In order to realize the oxygen evolution reaction (OER) with high efficiency on a large scale, a facile method has been created to fabricate NiO/Ni nanosheets by repeated size reduction and thermal oxidation on the surface. By using ultrathin Ni nanosheets with thicknesses of around 4 nm and different temperatures of thermal treatment, tunable oxidation of the metallic nanosheets was achieved. This was proven to have a great impact on the catalysts' electrical conductivity and activity. The NiO/Ni two-dimensional (2D) nano-metal catalyst prepared at 250 °C possesses a potential of 1.59 V (vs. RHE) at the current density of 100 mA cm⁻² in 1 M KOH solution, and still exhibits a high performance after 15 000 cycles.
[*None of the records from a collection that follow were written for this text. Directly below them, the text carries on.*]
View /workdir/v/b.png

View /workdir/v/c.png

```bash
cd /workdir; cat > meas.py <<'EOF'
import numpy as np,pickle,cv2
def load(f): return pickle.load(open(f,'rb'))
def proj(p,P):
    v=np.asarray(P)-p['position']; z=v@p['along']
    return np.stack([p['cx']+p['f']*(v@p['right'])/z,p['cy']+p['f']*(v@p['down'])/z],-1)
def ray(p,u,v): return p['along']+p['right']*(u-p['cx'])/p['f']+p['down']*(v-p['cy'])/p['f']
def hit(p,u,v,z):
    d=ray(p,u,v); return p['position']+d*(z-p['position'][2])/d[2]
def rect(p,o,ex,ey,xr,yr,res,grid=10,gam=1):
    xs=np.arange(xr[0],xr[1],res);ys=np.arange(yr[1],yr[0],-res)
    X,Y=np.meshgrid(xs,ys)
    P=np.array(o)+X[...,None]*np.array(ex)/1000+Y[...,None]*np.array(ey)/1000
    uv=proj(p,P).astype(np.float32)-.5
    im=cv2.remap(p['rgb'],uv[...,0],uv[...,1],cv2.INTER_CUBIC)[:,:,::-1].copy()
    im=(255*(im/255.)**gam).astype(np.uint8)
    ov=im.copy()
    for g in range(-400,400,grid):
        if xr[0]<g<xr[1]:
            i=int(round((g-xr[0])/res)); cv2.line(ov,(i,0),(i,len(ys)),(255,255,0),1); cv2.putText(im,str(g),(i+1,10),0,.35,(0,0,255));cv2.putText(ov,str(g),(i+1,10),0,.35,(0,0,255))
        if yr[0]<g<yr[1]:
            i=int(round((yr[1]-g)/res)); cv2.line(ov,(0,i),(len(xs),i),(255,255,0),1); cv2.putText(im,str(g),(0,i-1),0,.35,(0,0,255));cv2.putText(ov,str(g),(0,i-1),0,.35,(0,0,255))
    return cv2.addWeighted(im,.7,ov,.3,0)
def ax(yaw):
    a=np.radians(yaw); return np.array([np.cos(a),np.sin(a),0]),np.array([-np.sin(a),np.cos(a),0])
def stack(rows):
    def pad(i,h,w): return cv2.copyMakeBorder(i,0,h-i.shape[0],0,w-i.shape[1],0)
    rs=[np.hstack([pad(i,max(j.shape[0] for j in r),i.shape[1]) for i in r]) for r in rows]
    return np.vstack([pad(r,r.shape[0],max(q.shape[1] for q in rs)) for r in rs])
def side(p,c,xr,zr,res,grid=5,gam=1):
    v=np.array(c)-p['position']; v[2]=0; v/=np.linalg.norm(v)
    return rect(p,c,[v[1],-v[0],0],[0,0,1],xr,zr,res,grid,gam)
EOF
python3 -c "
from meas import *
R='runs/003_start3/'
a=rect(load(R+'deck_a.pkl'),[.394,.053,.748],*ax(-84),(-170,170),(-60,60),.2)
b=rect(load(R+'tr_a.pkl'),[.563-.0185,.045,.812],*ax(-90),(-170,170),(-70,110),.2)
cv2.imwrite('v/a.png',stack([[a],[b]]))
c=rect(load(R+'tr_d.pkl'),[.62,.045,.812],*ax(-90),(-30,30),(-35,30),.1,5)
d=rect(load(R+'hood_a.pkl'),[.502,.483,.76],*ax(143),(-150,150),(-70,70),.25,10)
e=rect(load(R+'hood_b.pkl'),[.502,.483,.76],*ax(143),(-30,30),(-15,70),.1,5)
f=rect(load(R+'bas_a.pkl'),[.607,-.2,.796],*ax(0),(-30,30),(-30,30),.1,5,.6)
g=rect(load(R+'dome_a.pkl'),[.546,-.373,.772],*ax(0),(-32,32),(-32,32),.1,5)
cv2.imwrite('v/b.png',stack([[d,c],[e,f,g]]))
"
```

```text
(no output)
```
Furthermore, the enhanced electrical conductivity and exposure of active sites contribute to a kinetically low-cost process, resulting in a Tafel slope of 51 mV dec⁻¹. The repeated folding and calendering method is a mature industrial manufacturing procedure, and therefore this creative repeated size reduction and thermal oxidation production process for oxide/metal nanosheets has the potential to be extended to various kinds of metal materials that could be used to produce electrocatalysts in high yields.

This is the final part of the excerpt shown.